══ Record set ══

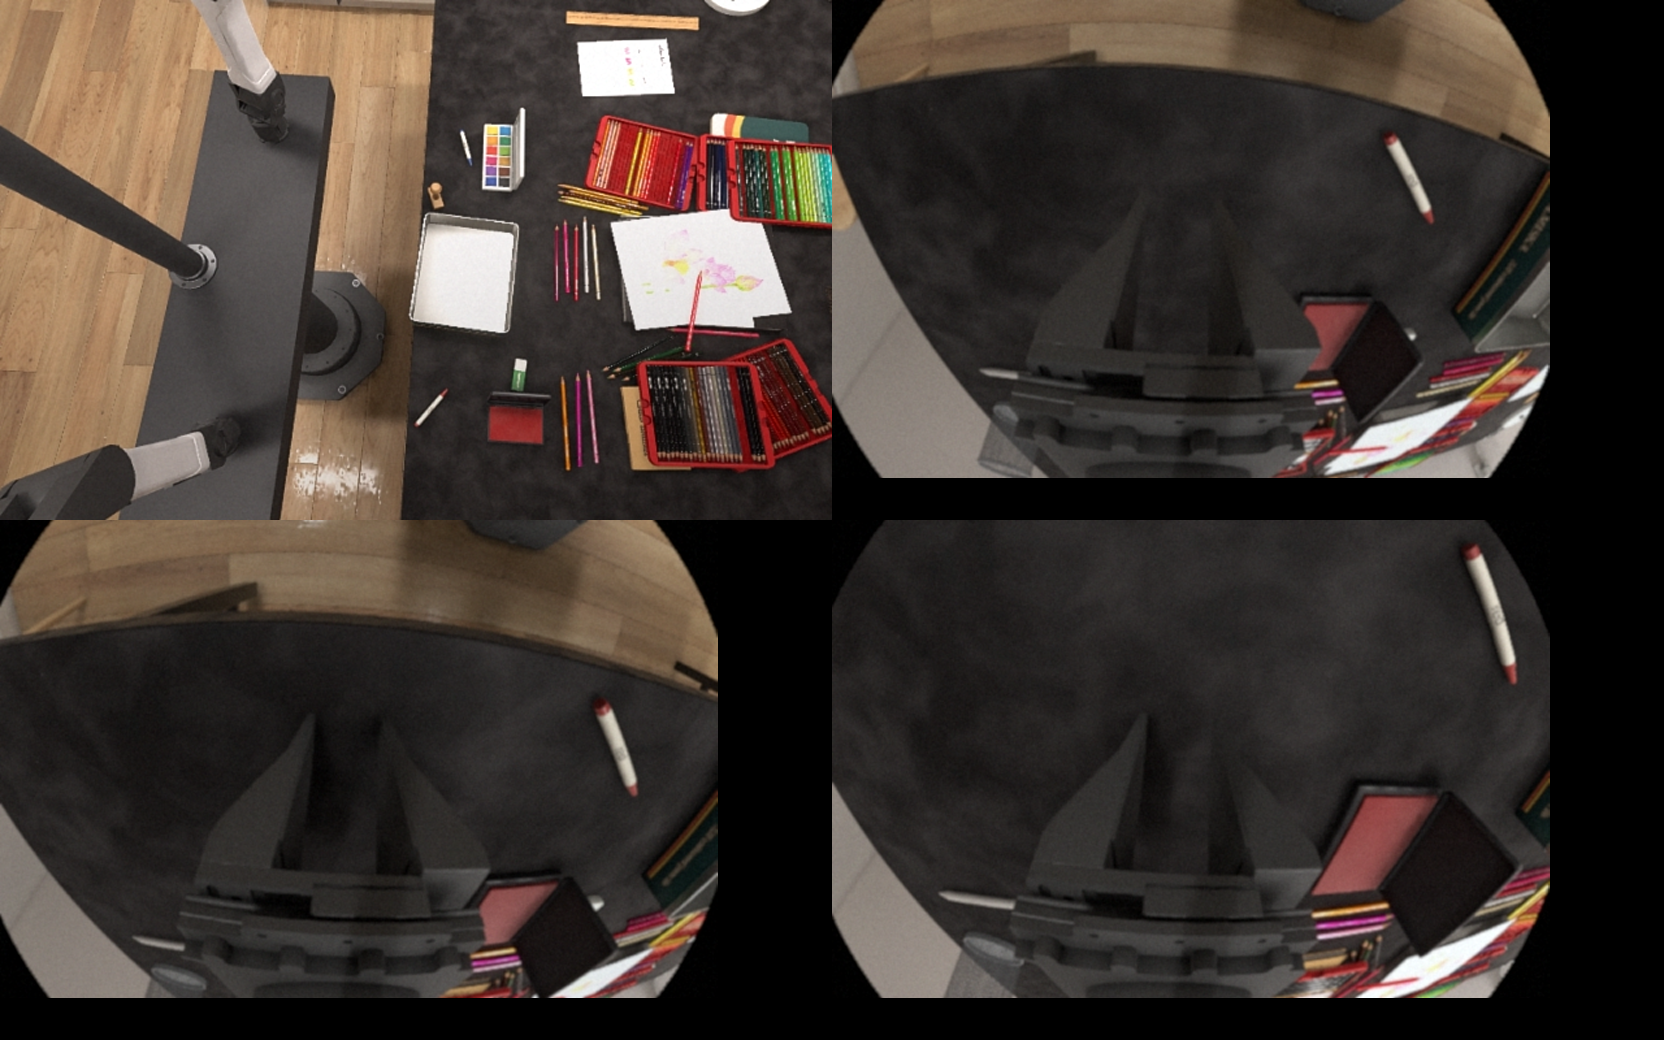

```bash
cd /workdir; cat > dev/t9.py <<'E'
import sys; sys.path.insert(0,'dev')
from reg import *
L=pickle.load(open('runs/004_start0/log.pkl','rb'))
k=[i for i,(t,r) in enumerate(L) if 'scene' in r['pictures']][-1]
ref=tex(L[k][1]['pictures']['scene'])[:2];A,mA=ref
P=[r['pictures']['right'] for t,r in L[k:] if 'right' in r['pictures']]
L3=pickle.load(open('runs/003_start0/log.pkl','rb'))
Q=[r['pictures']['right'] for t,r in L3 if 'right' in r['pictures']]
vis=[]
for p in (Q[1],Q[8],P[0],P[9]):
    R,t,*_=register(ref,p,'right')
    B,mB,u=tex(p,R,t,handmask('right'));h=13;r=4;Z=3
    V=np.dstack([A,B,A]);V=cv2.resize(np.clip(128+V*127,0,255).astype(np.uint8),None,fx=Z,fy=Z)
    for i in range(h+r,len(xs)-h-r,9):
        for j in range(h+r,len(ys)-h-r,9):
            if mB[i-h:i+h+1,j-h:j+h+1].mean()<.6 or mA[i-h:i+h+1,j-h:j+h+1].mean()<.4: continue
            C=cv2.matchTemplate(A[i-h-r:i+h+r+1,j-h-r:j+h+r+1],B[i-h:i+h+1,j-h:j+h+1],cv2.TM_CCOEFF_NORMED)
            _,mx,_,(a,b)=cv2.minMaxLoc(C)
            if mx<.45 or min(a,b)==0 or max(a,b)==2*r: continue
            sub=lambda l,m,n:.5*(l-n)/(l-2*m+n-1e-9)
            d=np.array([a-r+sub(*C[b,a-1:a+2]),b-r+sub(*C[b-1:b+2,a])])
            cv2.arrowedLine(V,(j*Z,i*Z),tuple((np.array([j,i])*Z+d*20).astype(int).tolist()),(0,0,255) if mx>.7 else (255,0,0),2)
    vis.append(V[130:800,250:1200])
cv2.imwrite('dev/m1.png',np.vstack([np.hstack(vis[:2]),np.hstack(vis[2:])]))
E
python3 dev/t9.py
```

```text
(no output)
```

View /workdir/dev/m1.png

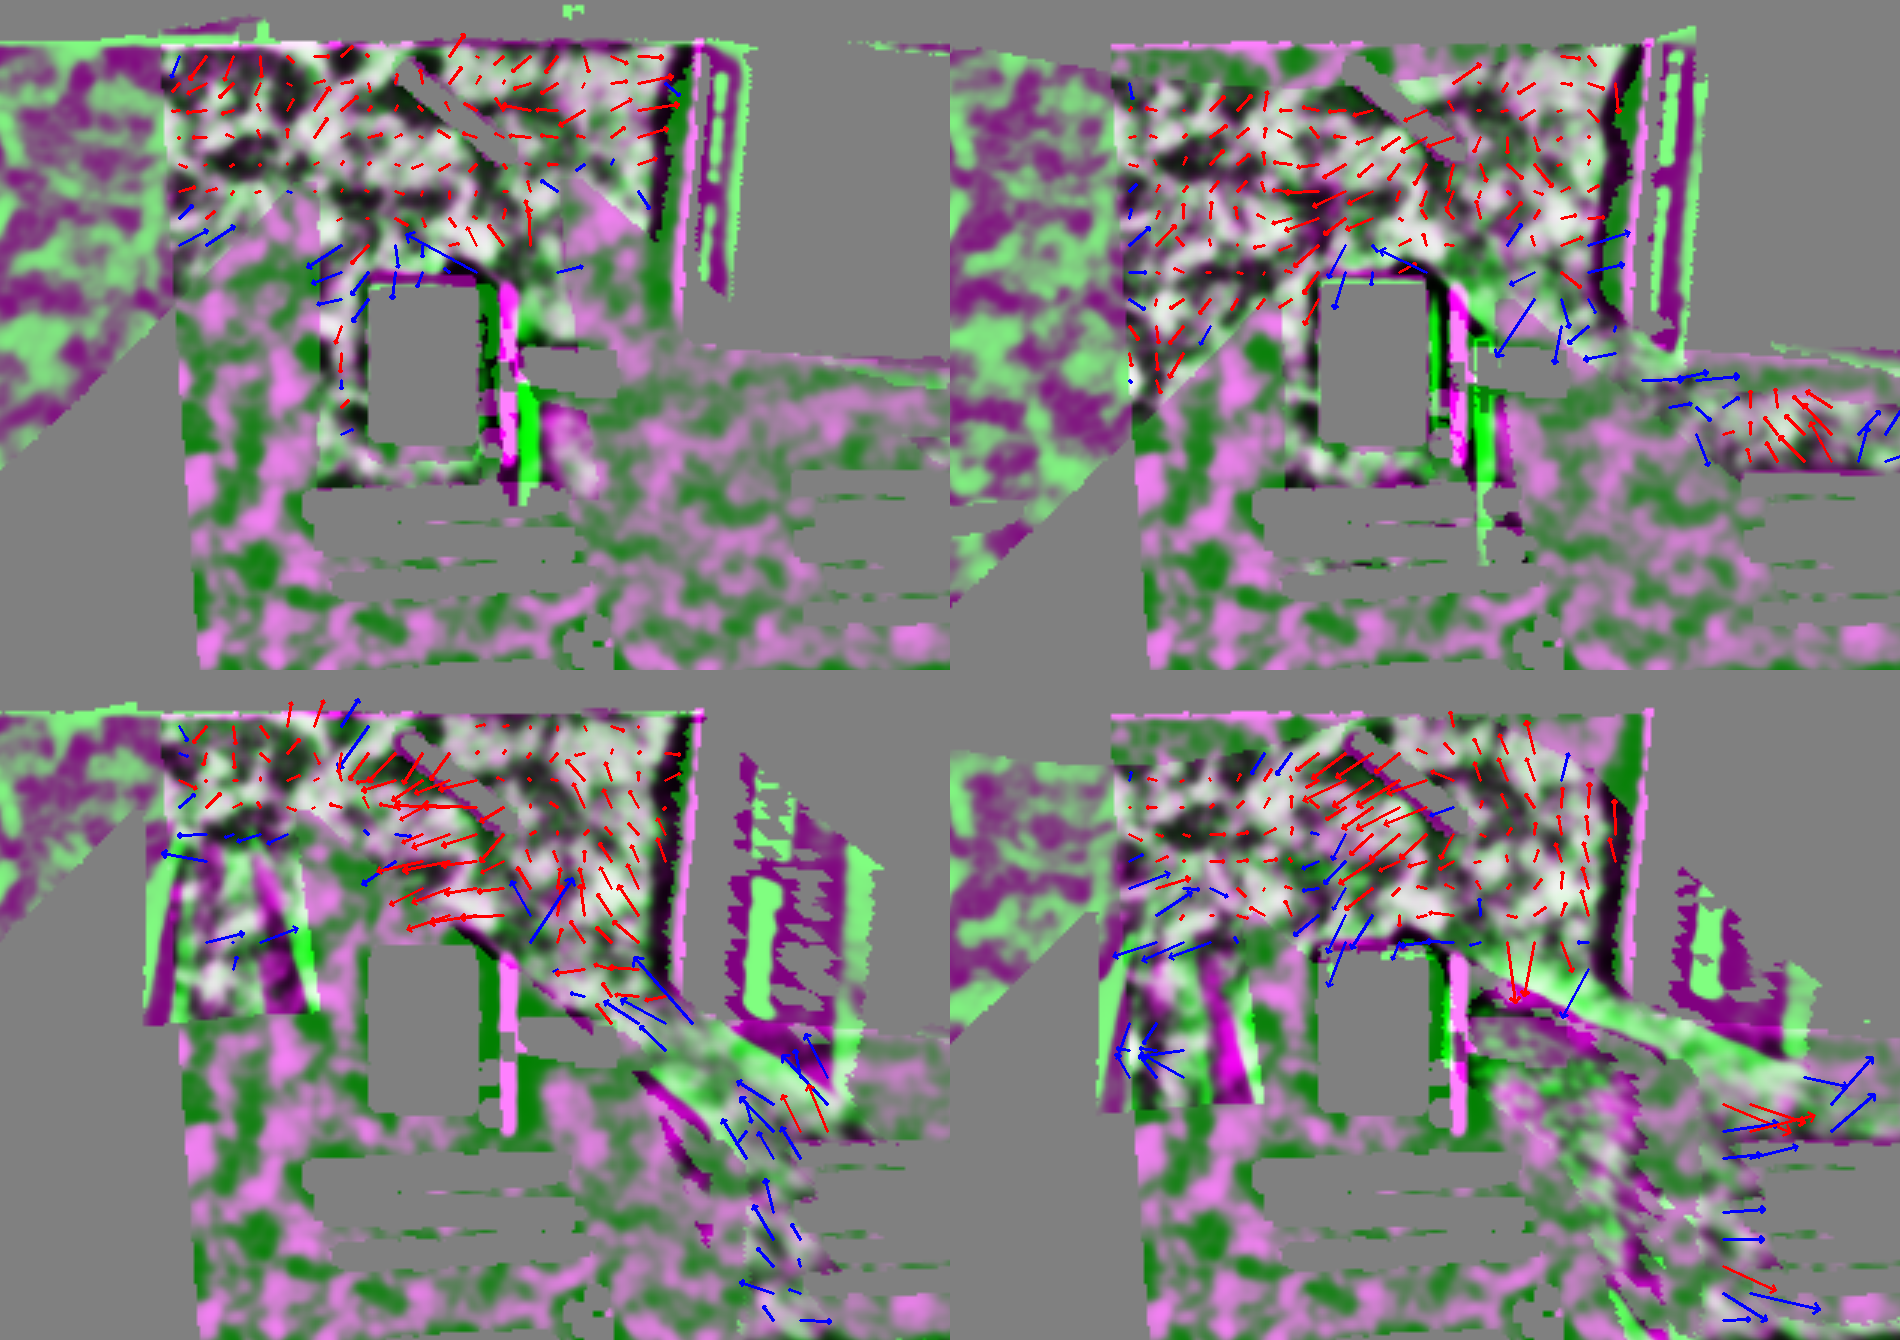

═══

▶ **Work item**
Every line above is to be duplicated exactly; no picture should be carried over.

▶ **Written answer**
```bash
cd /workdir; cat > dev/t9.py <<'E'
import sys; sys.path.insert(0,'dev')
from reg import *
L=pickle.load(open('runs/004_start0/log.pkl','rb'))
k=[i for i,(t,r) in enumerate(L) if 'scene' in r['pictures']][-1]
ref=tex(L[k][1]['pictures']['scene'])[:2];A,mA=ref
P=[r['pictures']['right'] for t,r in L[k:] if 'right' in r['pictures']]
L3=pickle.load(open('runs/003_start0/log.pkl','rb'))
Q=[r['pictures']['right'] for t,r in L3 if 'right' in r['pictures']]
vis=[]
for p in (Q[1],Q[8],P[0],P[9]):
    R,t,*_=register(ref,p,'right')
    B,mB,u=tex(p,R,t,handmask('right'));h=13;r=4;Z=3
    V=np.dstack([A,B,A]);V=cv2.resize(np.clip(128+V*127,0,255).astype(np.uint8),None,fx=Z,fy=Z)
    for i in range(h+r,len(xs)-h-r,9):
        for j in range(h+r,len(ys)-h-r,9):
            if mB[i-h:i+h+1,j-h:j+h+1].mean()<.6 or mA[i-h:i+h+1,j-h:j+h+1].mean()<.4: continue
            C=cv2.matchTemplate(A[i-h-r:i+h+r+1,j-h-r:j+h+r+1],B[i-h:i+h+1,j-h:j+h+1],cv2.TM_CCOEFF_NORMED)
            _,mx,_,(a,b)=cv2.minMaxLoc(C)
            if mx<.45 or min(a,b)==0 or max(a,b)==2*r: continue
            sub=lambda l,m,n:.5*(l-n)/(l-2*m+n-1e-9)
            d=np.array([a-r+sub(*C[b,a-1:a+2]),b-r+sub(*C[b-1:b+2,a])])
            cv2.arrowedLine(V,(j*Z,i*Z),tuple((np.array([j,i])*Z+d*20).astype(int).tolist()),(0,0,255) if mx>.7 else (255,0,0),2)
    vis.append(V[130:800,250:1200])
cv2.imwrite('dev/m1.png',np.vstack([np.hstack(vis[:2]),np.hstack(vis[2:])]))
E
python3 dev/t9.py
```

```text
(no output)
```

View /workdir/dev/m1.png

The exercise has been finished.